Shipping Out A Legacy System
Virginia's ports shift applications to a Unix platform from HP to handle future growth
Virginia International Terminals Inc. knows that to stay competitive in shipping, change is as constant as the tides. That's why the marine-port and trucking-terminal operator has for the past year been preparing to move critical transaction-processing systems from a server platform on the verge of obsolescence to one better suited to manage the swelling tide of data flowing through the company daily.
A year ago, Virginia International learned that Hewlett-Packard was preparing to close the book on its once-popular e3000 server line and was encouraging customers to migrate to HP 9000 servers running either HP-UX Unix or Linux. This was a daunting task for Virginia International, which has been running its mission-critical online transaction-processing system on e3000 servers for nearly two decades. HP's announcement that it will stop selling the e3000 in November and stop supporting the product after 2006 "sent a shock wave through our organization," Clark Farabaugh, Virginia International's assistant IT director, said a year ago when informed of the vendor's decision.
Virginia International is upgrading its physical and IT infrastructures so it can stay competitive and grow. This container crane is one of eight it recently purchased. |
Today, Farabaugh says Virginia International's 45 business-technology workers have the project well in hand. In November, the company will move its billing and accounts-receivable transaction-processing application to a new HP 9000, model rp8400, running HP-UX and an Oracle9i database. In subsequent months, Virginia International will migrate its crucial enterprise applications for tracking container and loose-cargo transactions and logistics. The work is being done gradually because the company can't afford any downtime among these big, complex apps, Farabaugh says. "There's not going to be a big-bang switch to Unix," he says. "One hundred percent uptime is a [Virginia International] policy, because we're operating these terminals around the clock."
Farabaugh acknowledges that the hardest parts of the migration are yet to come. Since the e3000 operated only a small suite of very mature apps, Virginia International didn't have to worry about those apps being compatible with one another. "Oracle is the big unknown," he says. The shipper has for years used Speedware Corp.'s 4GL to write applications for the e3000 platform. "I'm not sure if we'll encounter performance issues with Speedware's run-time environment if it's running on the same rp8400 partition as Oracle9i."

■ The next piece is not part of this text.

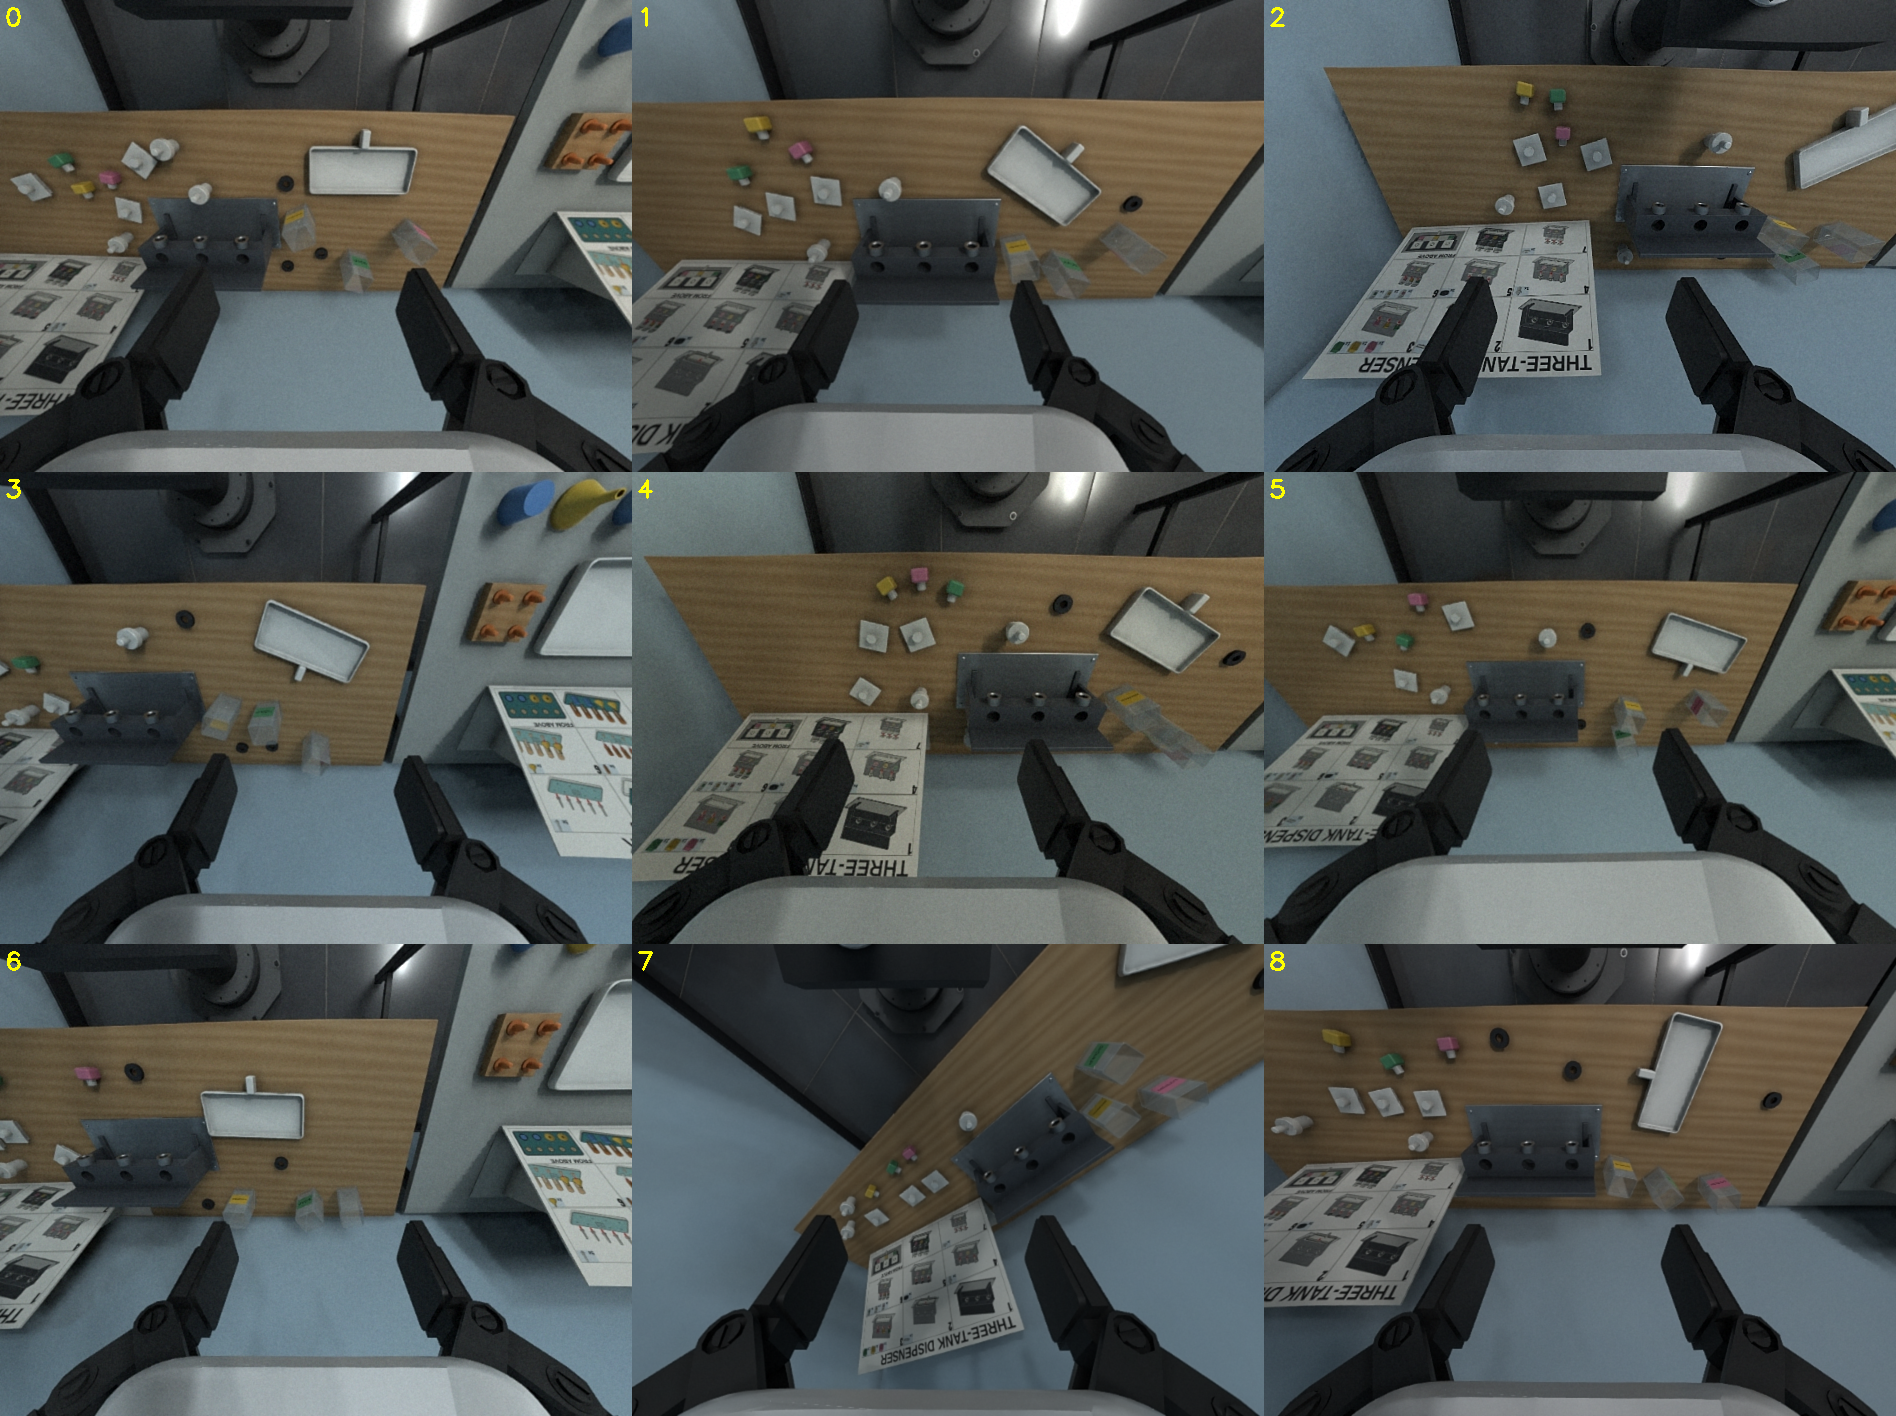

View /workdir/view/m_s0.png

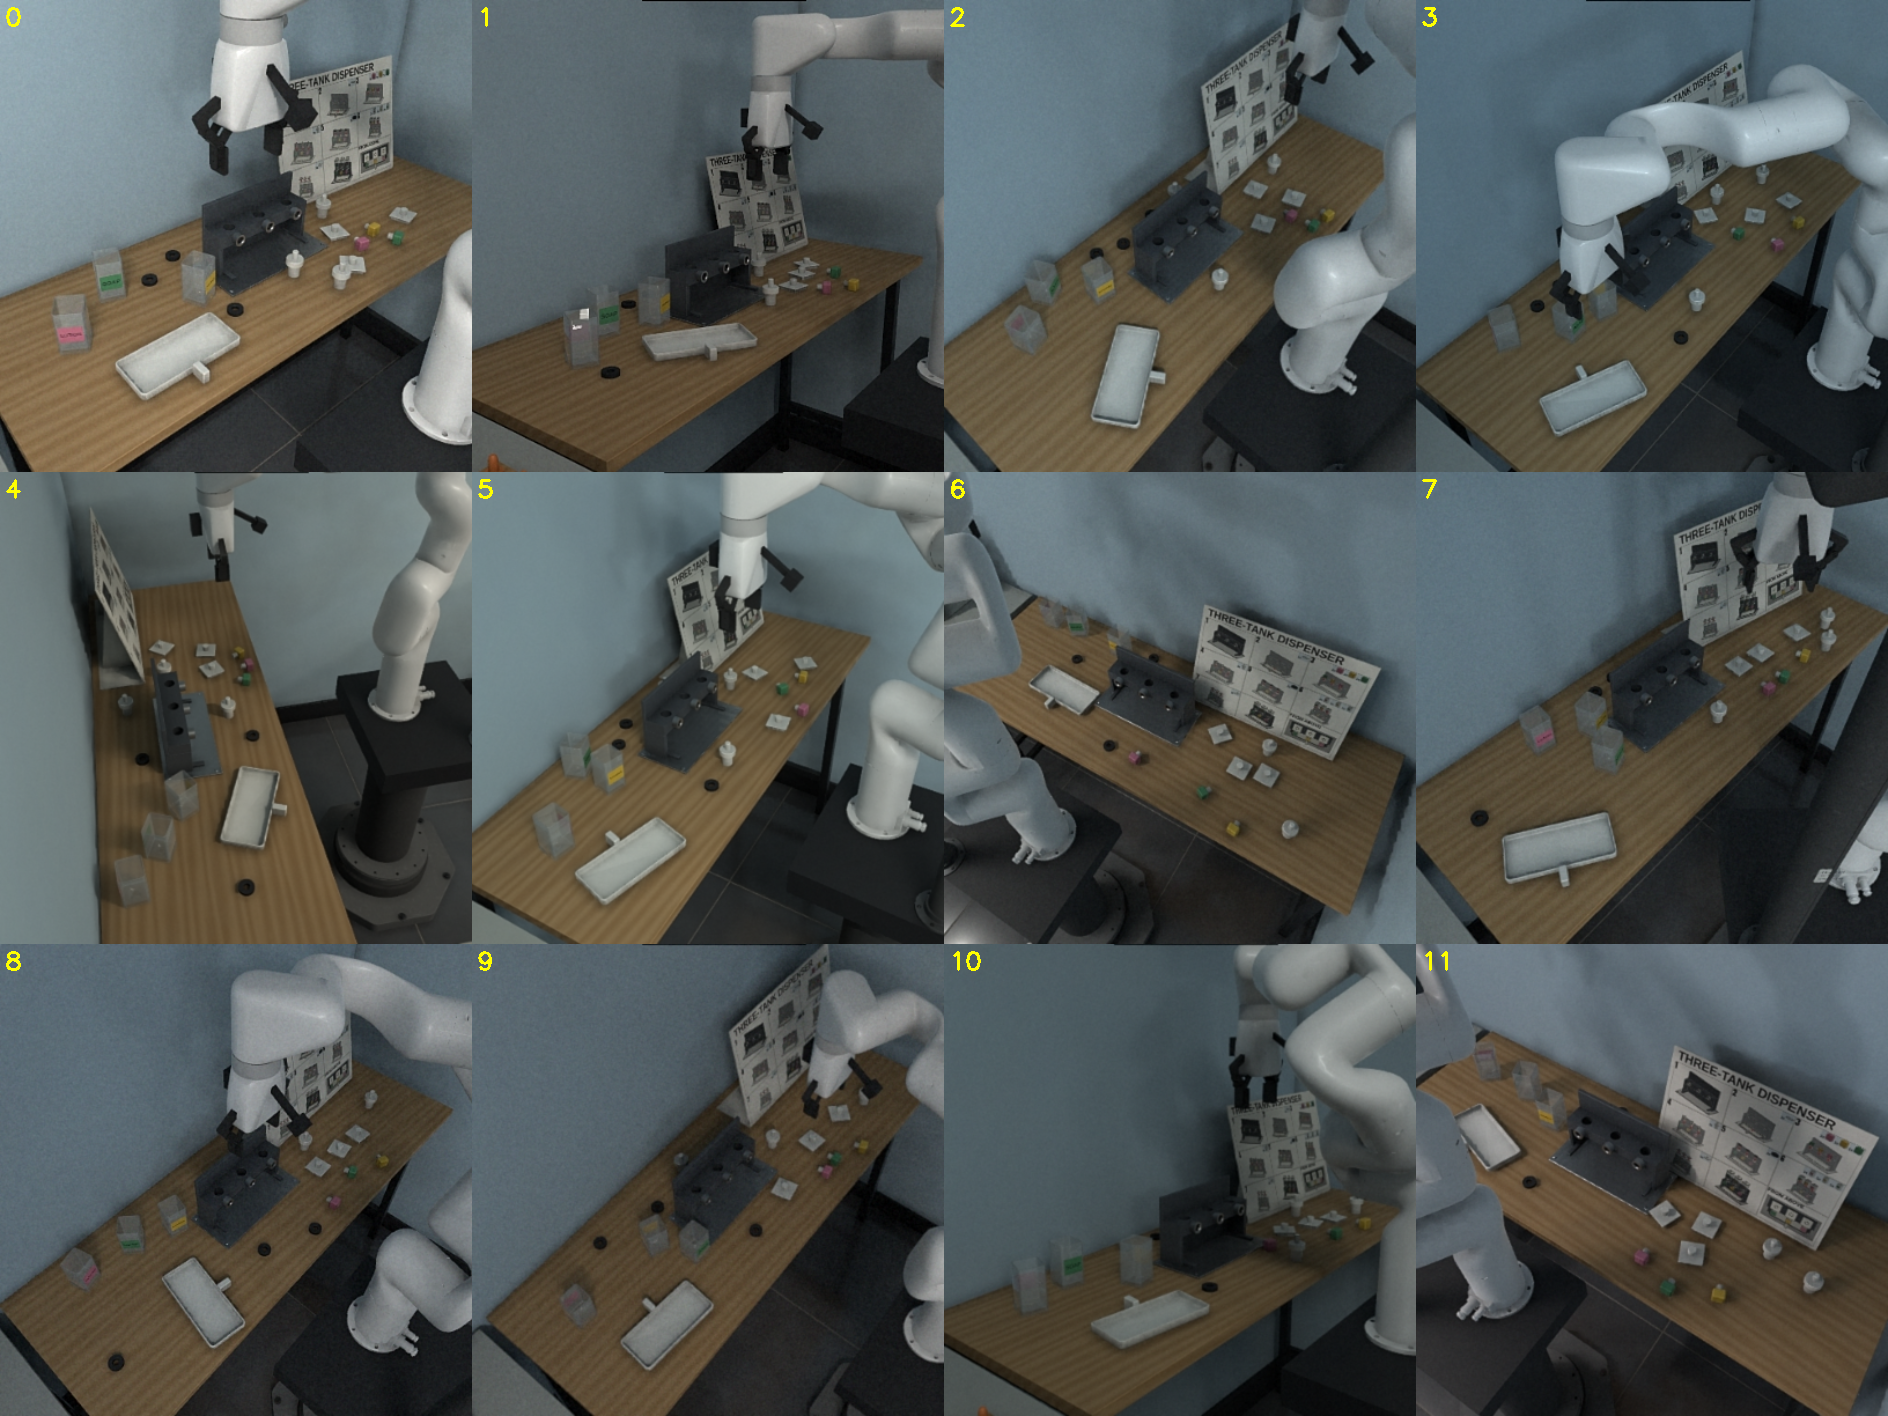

Although Virginia International, which manages all four state-owned ports and handles 1.2 million containers a year, had few complaints about its legacy systems, it knows the Unix-Oracle combo will help it continue to grow. It has been working closely with the Homeland Security Department to provide the federal government with electronic access to shipping records when requested. The company also is buying and installing eight large container cranes, a $45 million project to ensure that Virginia's ports can handle shipping traffic for the next 25 years.